= Alfred Lion =

American record executive born in Germany (1908–1987)

Alfred Walter Lion (born Alfred Wladislaus Lion; April 21, 1908 – February 2, 1987) was a German-born American record executive who co-founded the jazz record label Blue Note in 1939. Lion retired in 1967, having sold the company, after producing recordings by leading musicians throughout the 1940s, 1950s, and 1960s.

==Early years==
Lion was born in Schöneberg, later a borough of Berlin, on April 21, 1908. He was raised in a Jewish family. His fascination with jazz began at the age of 16 when he saw a concert by Sam Wooding's Orchestra. In 1926, Lion emigrated to the United States, but while working on the New York docks he was attacked by an anti-immigrant worker; he returned to Germany to convalesce.
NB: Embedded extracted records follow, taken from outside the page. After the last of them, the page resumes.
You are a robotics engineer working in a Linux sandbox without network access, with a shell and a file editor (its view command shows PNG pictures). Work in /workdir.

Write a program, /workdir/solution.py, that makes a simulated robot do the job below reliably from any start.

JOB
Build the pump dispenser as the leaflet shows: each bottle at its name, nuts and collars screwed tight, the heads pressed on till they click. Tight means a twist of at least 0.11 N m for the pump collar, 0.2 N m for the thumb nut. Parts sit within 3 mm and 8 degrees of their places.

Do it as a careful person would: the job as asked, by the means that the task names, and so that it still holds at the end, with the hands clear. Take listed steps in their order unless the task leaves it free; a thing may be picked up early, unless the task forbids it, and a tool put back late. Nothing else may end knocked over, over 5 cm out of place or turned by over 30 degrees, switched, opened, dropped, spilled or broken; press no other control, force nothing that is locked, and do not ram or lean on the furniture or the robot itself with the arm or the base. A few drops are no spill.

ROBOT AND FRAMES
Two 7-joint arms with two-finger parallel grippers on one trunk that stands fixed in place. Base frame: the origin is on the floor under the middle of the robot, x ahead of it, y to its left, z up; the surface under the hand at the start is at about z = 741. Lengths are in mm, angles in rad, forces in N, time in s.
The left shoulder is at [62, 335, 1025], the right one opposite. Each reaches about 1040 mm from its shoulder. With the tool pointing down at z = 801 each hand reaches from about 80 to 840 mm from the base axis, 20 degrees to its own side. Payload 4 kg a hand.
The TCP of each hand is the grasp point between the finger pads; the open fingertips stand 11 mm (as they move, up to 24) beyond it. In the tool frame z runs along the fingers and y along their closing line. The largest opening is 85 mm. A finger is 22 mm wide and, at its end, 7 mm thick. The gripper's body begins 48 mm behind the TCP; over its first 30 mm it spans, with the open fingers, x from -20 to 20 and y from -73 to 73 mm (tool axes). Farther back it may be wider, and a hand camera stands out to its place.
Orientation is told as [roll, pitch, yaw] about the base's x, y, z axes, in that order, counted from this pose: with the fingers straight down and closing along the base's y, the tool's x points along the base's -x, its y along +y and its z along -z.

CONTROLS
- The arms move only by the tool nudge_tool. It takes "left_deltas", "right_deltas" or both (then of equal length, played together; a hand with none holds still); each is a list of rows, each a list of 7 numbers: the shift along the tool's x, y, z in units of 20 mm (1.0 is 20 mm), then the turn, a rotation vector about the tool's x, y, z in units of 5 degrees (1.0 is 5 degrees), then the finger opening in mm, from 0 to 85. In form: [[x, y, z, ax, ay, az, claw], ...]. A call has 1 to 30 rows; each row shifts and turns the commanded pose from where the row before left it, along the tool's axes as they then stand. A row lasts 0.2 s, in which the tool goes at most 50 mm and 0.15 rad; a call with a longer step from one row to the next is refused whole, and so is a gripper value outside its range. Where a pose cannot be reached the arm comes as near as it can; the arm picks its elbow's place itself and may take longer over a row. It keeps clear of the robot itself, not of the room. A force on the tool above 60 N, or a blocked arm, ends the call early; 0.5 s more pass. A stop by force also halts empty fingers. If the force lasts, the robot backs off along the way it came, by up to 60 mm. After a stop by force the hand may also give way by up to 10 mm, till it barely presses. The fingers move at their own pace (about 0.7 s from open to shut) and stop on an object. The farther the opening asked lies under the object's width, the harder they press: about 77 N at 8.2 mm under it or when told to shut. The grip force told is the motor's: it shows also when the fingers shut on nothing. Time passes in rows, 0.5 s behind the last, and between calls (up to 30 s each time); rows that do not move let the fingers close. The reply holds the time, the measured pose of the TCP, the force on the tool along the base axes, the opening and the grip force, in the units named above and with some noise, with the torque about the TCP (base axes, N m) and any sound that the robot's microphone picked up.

From 1933, Lion lived in South America, working for German import-export companies, returning to New York in 1936. His presence at the From Spirituals to Swing concert at Carnegie Hall inspired him to start a record label.

==Career==
In partnership with communist writer Max Margulis, who supplied the start-up capital, Lion founded Blue Note in 1939. In the label's first record session on January 6, Lion recorded two musicians who had impressed him at the earlier concert: the boogie-woogie pianists Albert Ammons and Meade Lux Lewis. The company's first hit, recorded in the same year, was Sidney Bechet's recording of "Summertime". It was notable for being issued on a 12-inch 78 rpm record instead of the then standard 10-inch owing to its length.

By the time Lion was drafted into the army, his Berlin childhood friend Francis Wolff had joined him, and under the wing of Milt Gabler and his Commodore Music Store, Wolff sustained the business in Lion's absence. (Margulis had by now permanently dropped out of any involvement with Blue Note.)

At the persuading of Ike Quebec, who was a Blue Note recording artist and talent scout during the 1940s, Lion began to explore more modern developments in jazz, and Quebec introduced Lion to Thelonious Monk, the first 'modern' jazz musician Blue Note was to record. Blue Note's involvement with modern jazz was not total for several years, and Lion continued his label's association with Bechet and clarinetist George Lewis into the 1950s. Wolff would supervise few sessions himself until after Lion's retirement, concentrating on the company's business affairs.

What became known as the "hard bop" style would predominate in Blue Note's output during the 1950s and 1960s. Musicians such as Art Blakey and Horace Silver among others epitomised this style. In the mid-1950s, however, Blue Note was a struggling label, hit by the record industry's changeover to the 12-inch LP format, but the popularity of the organ/soul jazz craze, driven by the innovative work of Jimmy Smith, ensured that the label survived. Ike Quebec, who was for much of the 1950s working outside of jazz and battling a heroin addiction, returned to Blue Note in 1959 as both a recording artist and as an employee, working in artists and repertoire (A&R) to help the label identify new talent and shape the content of LP releases.

Three significant elements make Blue Note releases stand out: the work of recording engineer Rudy Van Gelder, the photographs of Francis Wolff and the cover designs principally by Reid Miles. Lion and Wolff were also respected by musicians for their straight dealing and for "hanging out" in the jazz scene.

Blue Note also recorded avant-garde musicians like Andrew Hill and Cecil Taylor. Indeed, it was Lion's discovery of Hill, which he would later cite, along with his earlier involvement with Thelonious Monk and their fellow pianist Herbie Nichols, as having given him particular pleasure during his career.

Duke Pearson, who Lion hired to do A&R work after Quebec's death in 1963, helped to ensure that the label's roster remained fresh as a whole. In fact the popularity that Horace Silver's Song for My Father and Lee Morgan's The Sidewinder enjoyed resulted in Lion being pressured by his distributors into producing more hits.

Having suffered from heart problems for some years, Lion retired in 1967 having sold the Blue Note label and catalogue to Liberty Records in 1965. Wolff stayed with the label until his death in 1971. Liberty Records in turn was acquired by United Artists, and the Blue Note imprint went dormant until it was revived by record executive Bruce Lundvall under the ownership of EMI.

==Death==
Lion died of heart failure in Poway, California at the age of 78.
Although not widely published, Alfred Lion had a son (Raymond Abrams) by Ike Quebec's sister, Mary Francis Abrams.

== Documentary films ==
- Blue Note: A Story of Modern Jazz. Germany, 1996
- It Must Schwing! The Blue Note Story. Germany, 2018.
- Blue Note Records: Beyond the Notes. Switzerland, 2018.